Von Roesler dismissed this as pure negativism. “And now what do you intend to do?” It was a statement more than a question, but Strauss chose to interpret it as a query.
“Well, one thing I don’t think we should do,” he said, “is to attempt any more kidnappings!”
“No?” von Roesler said sarcastically.
“I agree with Strauss,” Mathais suddenly said from his chair in the corner. He spoke in a firm, positive voice. Of the three of them, he seemed the least afraid of, or impressed by the bathrobed man behind the desk. “He was picked up twice, once in Rio and once here in São Paulo.
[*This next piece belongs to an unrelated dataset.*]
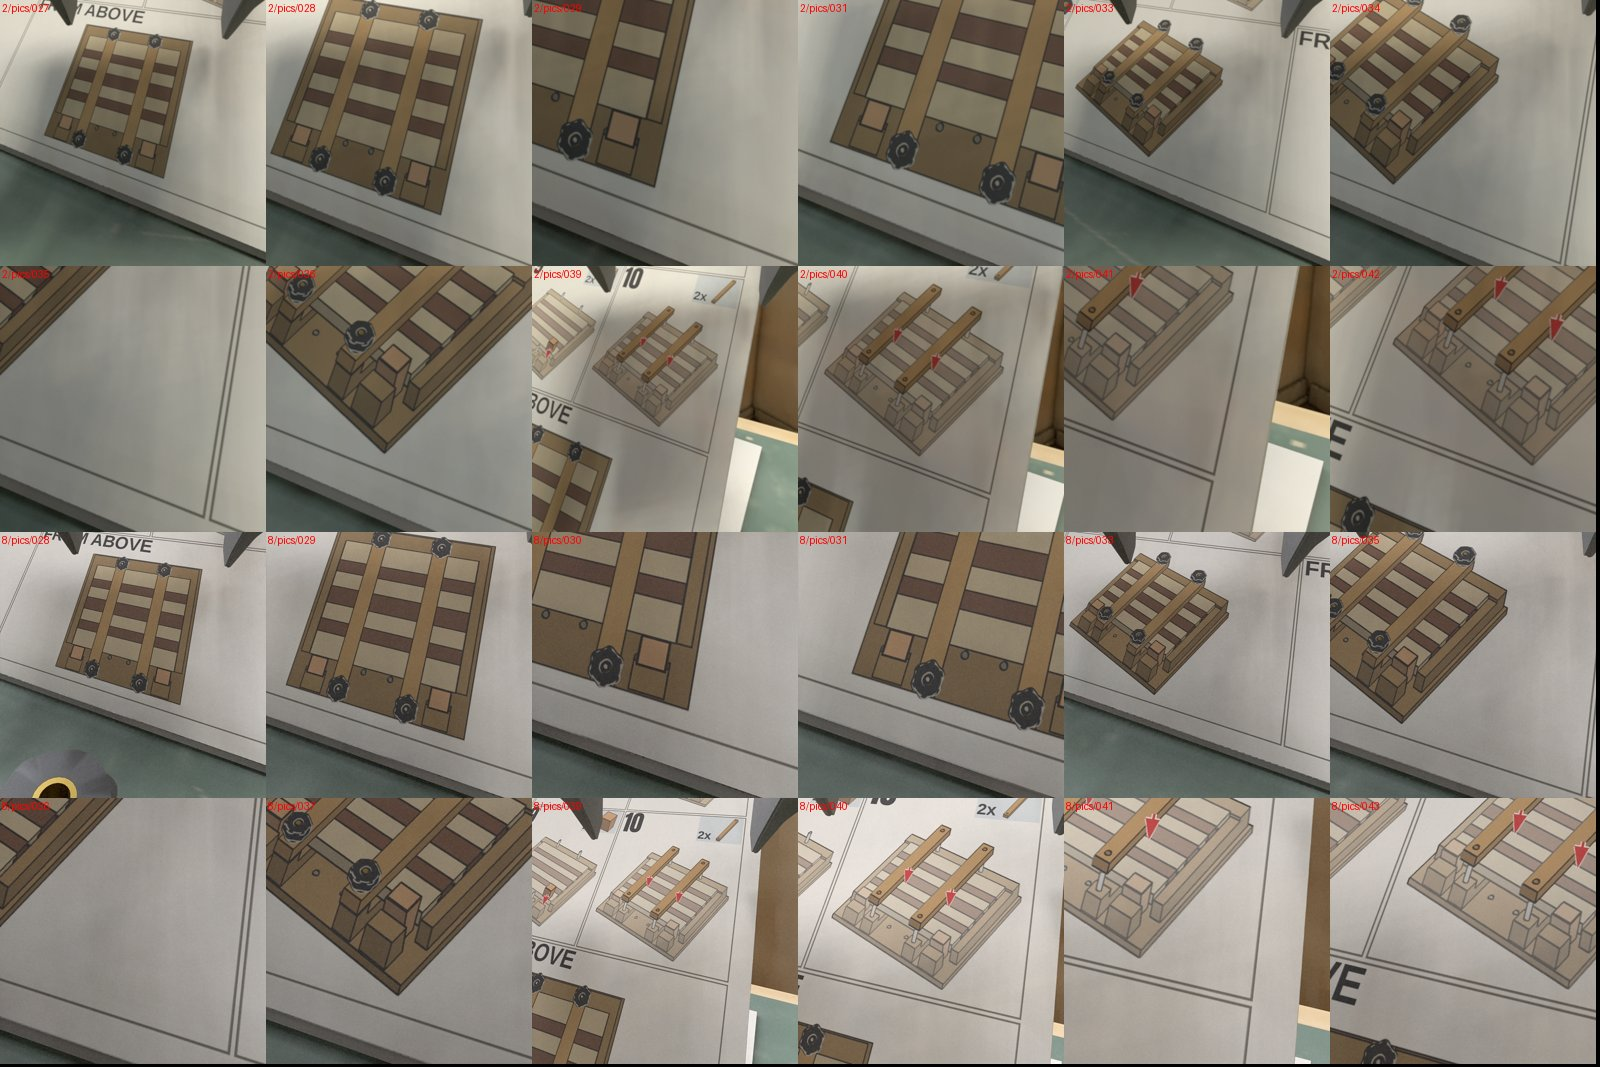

The one in Rio can be explained; actually it helped us. But it will be very hard to explain the one in São Paulo.” He shrugged. “This Herr Busch is no fool. One day Strauss asks him for money and he refuses; the next day he is kidnapped. What do you imagine he is going to think?”
“I was against it from the beginning,” Strauss began, but Monica broke into me conversation.
“There is no point in repeating that stupid statement endlessly,” she said with irritation. “It was an idea and it didn’t work. Let’s not talk about it any more.”
“I just want to make sure that we don’t decide to try it again,” Strauss insisted stubbornly.
“Again I agree with Strauss,” Mathais said. “If there should be any more of these attempts, the only thing we will accomplish is to frighten him away from Brazil. He’ll simply leave.”
“And leave the money?” von Roesler sneered.
“He brought the money in, right under our nose, and we don’t know how,” Mathais said boldly, looking von Roesler in the eye. “I’m sure he can take it out again, probably also under our nose, and we still won’t know how he managed.” His glance never wavered. “You all continue to think that Herr Busch is a fool. I know him, and I tell you that he is far from a fool.”